A son arrivée à Genève, John Kerry a joué la prudence, soulignant qu'il n'y avait "pas d'accord à ce moment précis".

Mais, preuve de la possibilité d'une percée réelle après l'élection du président iranien modéré Hassan Rohani, le Premier ministre britannique David Cameron estime que les discussions en cours "offrent l'occasion de réels progrès". Il a précisé dans un tweet qu'il s'était entrenu du dossier au téléphone avec le président français François Hollande.

M. Kerry, qui a interrompu une tournée au Proche-Orient pour se rendre d'urgence à Genève, a été rejoint par ses homologues français, britannique et allemand, membres du groupe des "5+1" (Etats-Unis, Russie, Chine, France, Grande-Bretagne et Allemagne) qui tente depuis des années de régler le dossier ultrasensible du programme nucléaire iranien.

"Je tiens à souligner qu'il y a encore quelques questions très importantes sur la table qui ne sont pas réglées", avait prévenu M. Kerry. "Elles doivent être traitées correctement et en détail".

"Nous espérons essayer de réduire ces divergences, mais personne ne doit ignorer qu'il y a des divergences importantes à combler", a-t-il encore affirmé.

Pour le chef de la diplomatie française Laurent Fabius, "il y a des avancées, mais rien n'est encore acquis". "Pour le moment, des questions majeures ne sont pas encore réglées, mais nous travailllons à Genève afin si possible d'y parvenir", a affirmé le ministre.

Trois points retiennent en particulier l'attention des Occidentaux, selon la délégation française : clarifier la position iranienne sur "la construction du réacteur à eau lourde d'Arak", susceptible de produire du plutonium utilisable à des fins militaires, mais aussi l'avenir du stock d'uranium enrichi à 20% et "la question plus générale de l'enrichissement (de l'uranium) en Iran".
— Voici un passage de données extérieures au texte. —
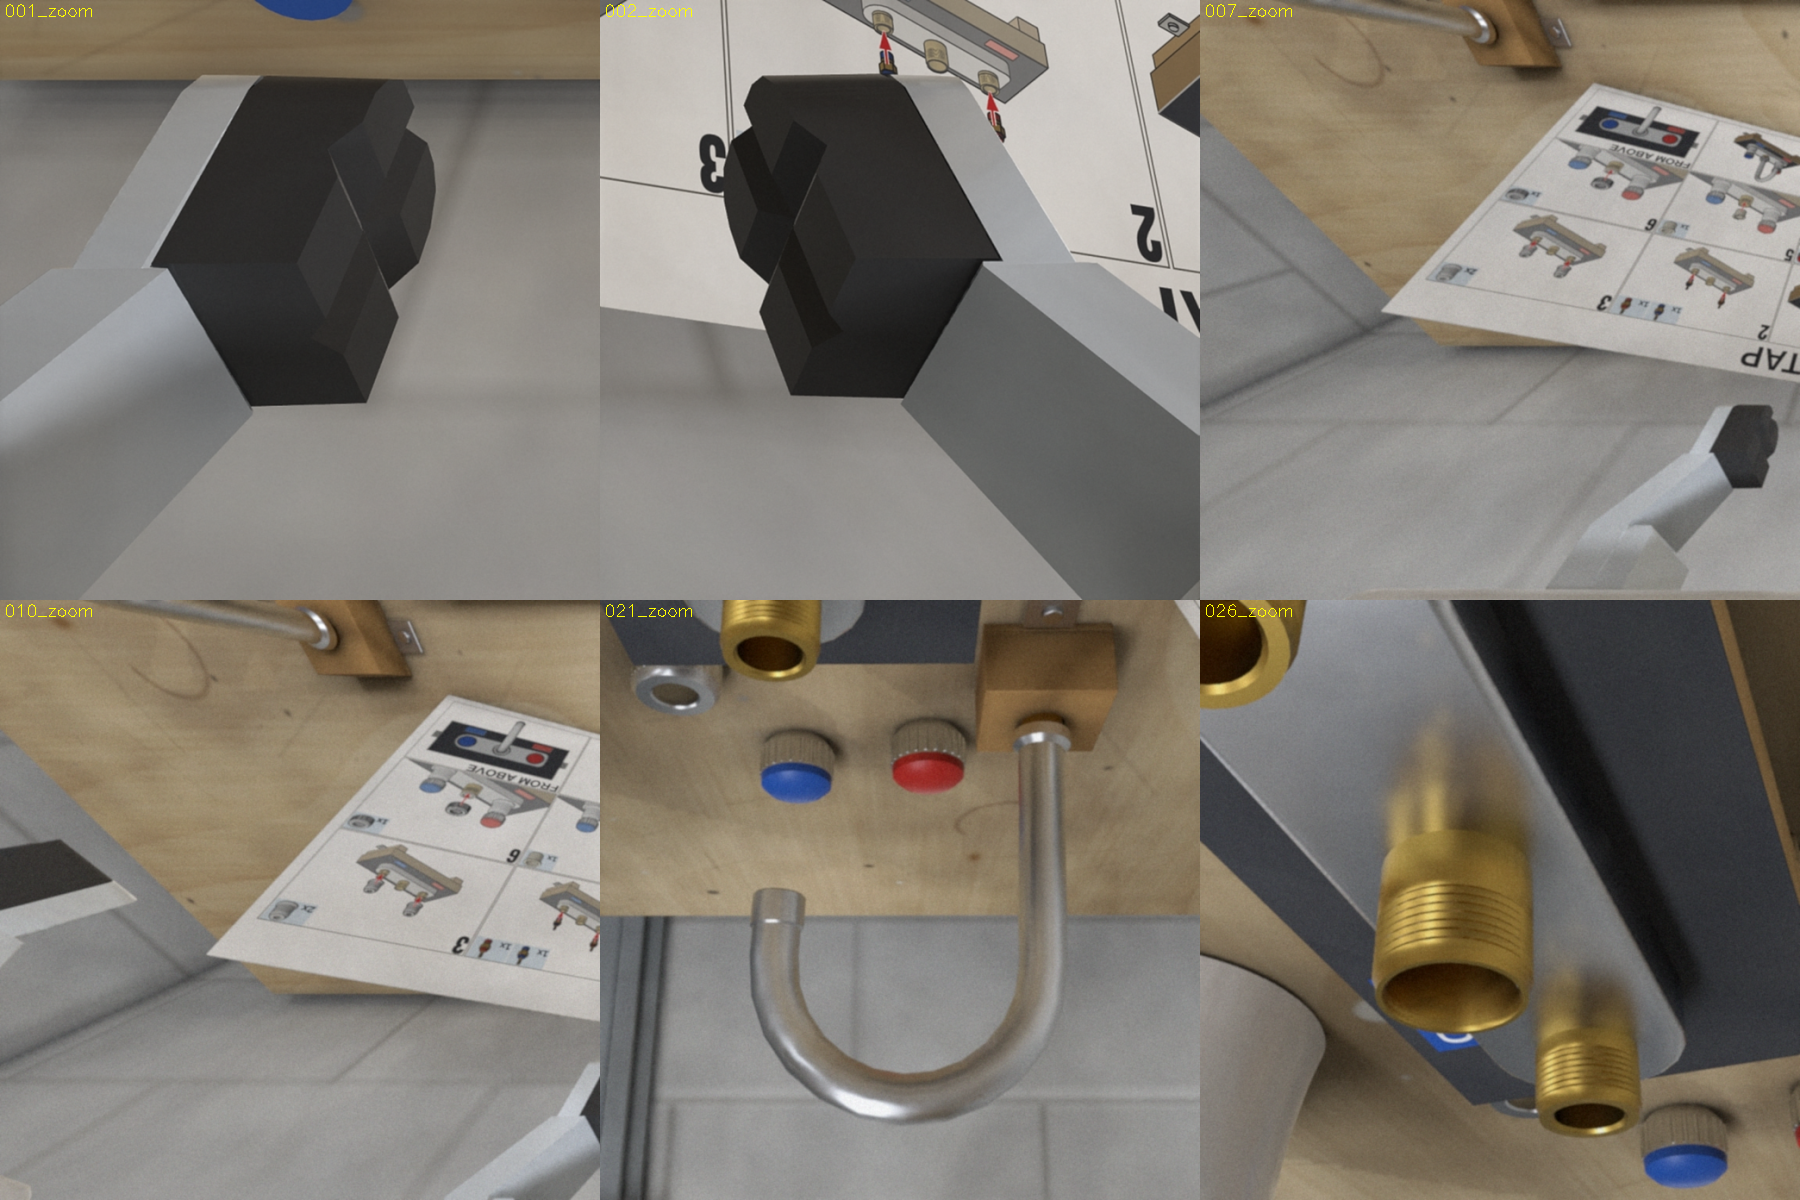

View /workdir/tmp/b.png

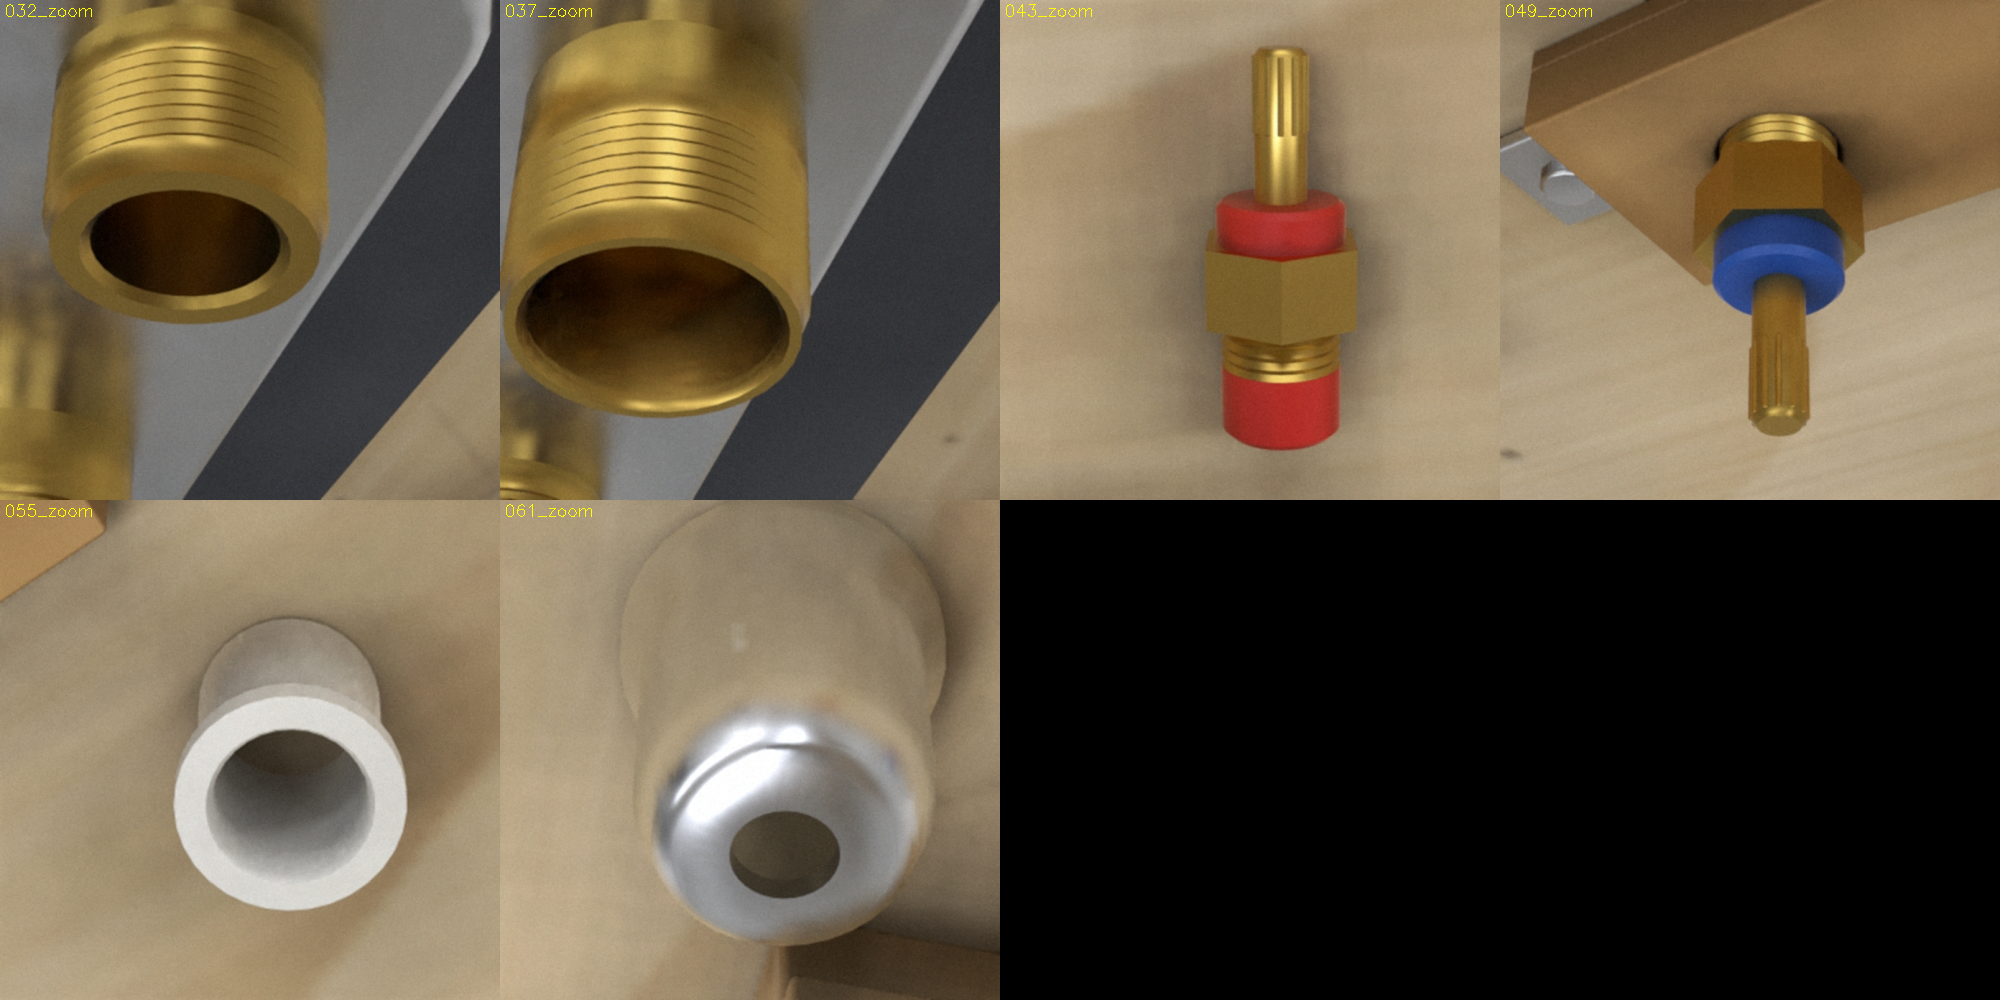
Parallèlement aux discussions en cours à Genève, on apprenait que le directeur général de l'Agence internationale de l'énergie atomique (AIEA), Yukiya Amano, allait se rendre à Téhéran.

Les responsables iraniens ont répété ces derniers jours que le droit de l'Iran à l'enrichissement de l'uranium constituait "une ligne rouge", sans toutefois exclure une évolution de leur position sur "le niveau, la forme, la dimension" de cet enrichissement.

L'Iran dispose de 19.000 centrifugeuses pour cet enrichissement.

Israël a fait part vendredi de sa colère en adressant une mise en garde aux Occidentaux au sujet d'un accord avec l'Iran, son ennemi juré.

"Israël n'est pas tenu par cet accord et fera tout le nécessaire pour se défendre et défendre la sécurité de son peuple", a plaidé le Premier ministre israélien Benjamin Netanyahu, dénonçant "l'arnaque du siècle", au cours d'un tête-à-tête tendu de deux heures à l'aéroport Ben Gourion de Tel-Aviv avec John Kerry.

Le président américain Barack Obama a appelé vendredi au téléphone M. Netanyahu, pour "discuter de l'Iran et de nos efforts en cours pour parvenir à une résolution pacifique" dans le dossier nucléaire, selon la présidence américaine. M. Obama a "insisté sur son engagement à empêcher l'Iran d'obtenir une arme nucléaire", a souligné la Maison Blanche.

Dans une proposition, qui n'a pas été rendue publique, l'Iran accepterait de geler une partie de son programme controversé en échange de la levée de certaines sanctions internationales qui asphyxient son économie.

Les négociations entre les six grandes puissances et l'Iran portent sur "un accord intérimaire" qui, après probablement une phase de mise à l'épreuve des bonnes volontés des uns et des autres, devra être suivi d'un "accord final qui règle définitivement la question du nucléaire iranien", a-t-on précisé du côté français.